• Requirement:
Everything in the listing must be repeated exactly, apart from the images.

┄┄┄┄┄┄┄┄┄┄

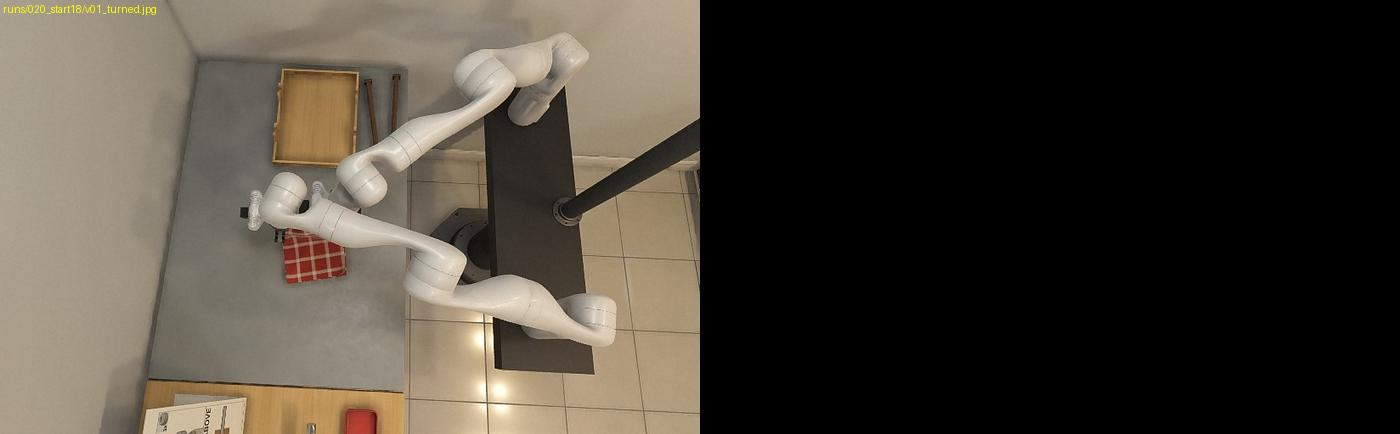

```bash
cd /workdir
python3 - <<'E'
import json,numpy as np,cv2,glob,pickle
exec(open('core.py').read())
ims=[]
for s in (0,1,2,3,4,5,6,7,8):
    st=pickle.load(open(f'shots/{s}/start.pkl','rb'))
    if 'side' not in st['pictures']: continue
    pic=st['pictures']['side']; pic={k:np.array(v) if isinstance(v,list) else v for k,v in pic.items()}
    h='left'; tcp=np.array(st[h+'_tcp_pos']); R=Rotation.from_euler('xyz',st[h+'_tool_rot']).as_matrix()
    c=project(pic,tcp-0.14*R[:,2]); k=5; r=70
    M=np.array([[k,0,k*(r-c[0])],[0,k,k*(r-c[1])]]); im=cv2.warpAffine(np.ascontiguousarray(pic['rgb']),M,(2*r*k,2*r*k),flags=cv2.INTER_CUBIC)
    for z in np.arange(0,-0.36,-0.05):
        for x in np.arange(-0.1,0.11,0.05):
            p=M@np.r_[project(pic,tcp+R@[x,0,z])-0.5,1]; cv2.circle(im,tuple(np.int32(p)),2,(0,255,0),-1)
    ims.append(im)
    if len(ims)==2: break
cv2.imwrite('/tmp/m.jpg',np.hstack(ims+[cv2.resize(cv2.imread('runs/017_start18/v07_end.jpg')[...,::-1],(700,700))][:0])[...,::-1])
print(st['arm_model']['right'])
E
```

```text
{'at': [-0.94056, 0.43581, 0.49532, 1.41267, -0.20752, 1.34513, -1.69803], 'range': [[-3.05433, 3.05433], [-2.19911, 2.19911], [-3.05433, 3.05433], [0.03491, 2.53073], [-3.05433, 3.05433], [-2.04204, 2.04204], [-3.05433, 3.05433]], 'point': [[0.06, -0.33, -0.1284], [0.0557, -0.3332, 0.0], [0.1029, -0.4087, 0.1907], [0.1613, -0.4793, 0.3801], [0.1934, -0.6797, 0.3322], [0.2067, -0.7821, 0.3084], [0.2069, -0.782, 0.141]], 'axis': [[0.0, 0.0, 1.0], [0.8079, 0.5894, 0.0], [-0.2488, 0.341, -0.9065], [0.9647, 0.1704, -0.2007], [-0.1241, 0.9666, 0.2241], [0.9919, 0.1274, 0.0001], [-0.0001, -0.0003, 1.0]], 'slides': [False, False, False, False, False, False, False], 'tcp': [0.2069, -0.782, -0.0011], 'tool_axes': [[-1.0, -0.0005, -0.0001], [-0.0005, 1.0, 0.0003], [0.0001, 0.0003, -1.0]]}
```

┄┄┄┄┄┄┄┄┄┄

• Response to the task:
```bash
cd /workdir
python3 - <<'E'
import json,numpy as np,cv2,glob,pickle
exec(open('core.py').read())
ims=[]
for s in (0,1,2,3,4,5,6,7,8):
    st=pickle.load(open(f'shots/{s}/start.pkl','rb'))
    if 'side' not in st['pictures']: continue
    pic=st['pictures']['side']; pic={k:np.array(v) if isinstance(v,list) else v for k,v in pic.items()}
    h='left'; tcp=np.array(st[h+'_tcp_pos']); R=Rotation.from_euler('xyz',st[h+'_tool_rot']).as_matrix()
    c=project(pic,tcp-0.14*R[:,2]); k=5; r=70
    M=np.array([[k,0,k*(r-c[0])],[0,k,k*(r-c[1])]]); im=cv2.warpAffine(np.ascontiguousarray(pic['rgb']),M,(2*r*k,2*r*k),flags=cv2.INTER_CUBIC)
    for z in np.arange(0,-0.36,-0.05):
        for x in np.arange(-0.1,0.11,0.05):
            p=M@np.r_[project(pic,tcp+R@[x,0,z])-0.5,1]; cv2.circle(im,tuple(np.int32(p)),2,(0,255,0),-1)
    ims.append(im)
    if len(ims)==2: break
cv2.imwrite('/tmp/m.jpg',np.hstack(ims+[cv2.resize(cv2.imread('runs/017_start18/v07_end.jpg')[...,::-1],(700,700))][:0])[...,::-1])
print(st['arm_model']['right'])
E
```

```text
{'at': [-0.94056, 0.43581, 0.49532, 1.41267, -0.20752, 1.34513, -1.69803], 'range': [[-3.05433, 3.05433], [-2.19911, 2.19911], [-3.05433, 3.05433], [0.03491, 2.53073], [-3.05433, 3.05433], [-2.04204, 2.04204], [-3.05433, 3.05433]], 'point': [[0.06, -0.33, -0.1284], [0.0557, -0.3332, 0.0], [0.1029, -0.4087, 0.1907], [0.1613, -0.4793, 0.3801], [0.1934, -0.6797, 0.3322], [0.2067, -0.7821, 0.3084], [0.2069, -0.782, 0.141]], 'axis': [[0.0, 0.0, 1.0], [0.8079, 0.5894, 0.0], [-0.2488, 0.341, -0.9065], [0.9647, 0.1704, -0.2007], [-0.1241, 0.9666, 0.2241], [0.9919, 0.1274, 0.0001], [-0.0001, -0.0003, 1.0]], 'slides': [False, False, False, False, False, False, False], 'tcp': [0.2069, -0.782, -0.0011], 'tool_axes': [[-1.0, -0.0005, -0.0001], [-0.0005, 1.0, 0.0003], [0.0001, 0.0003, -1.0]]}
```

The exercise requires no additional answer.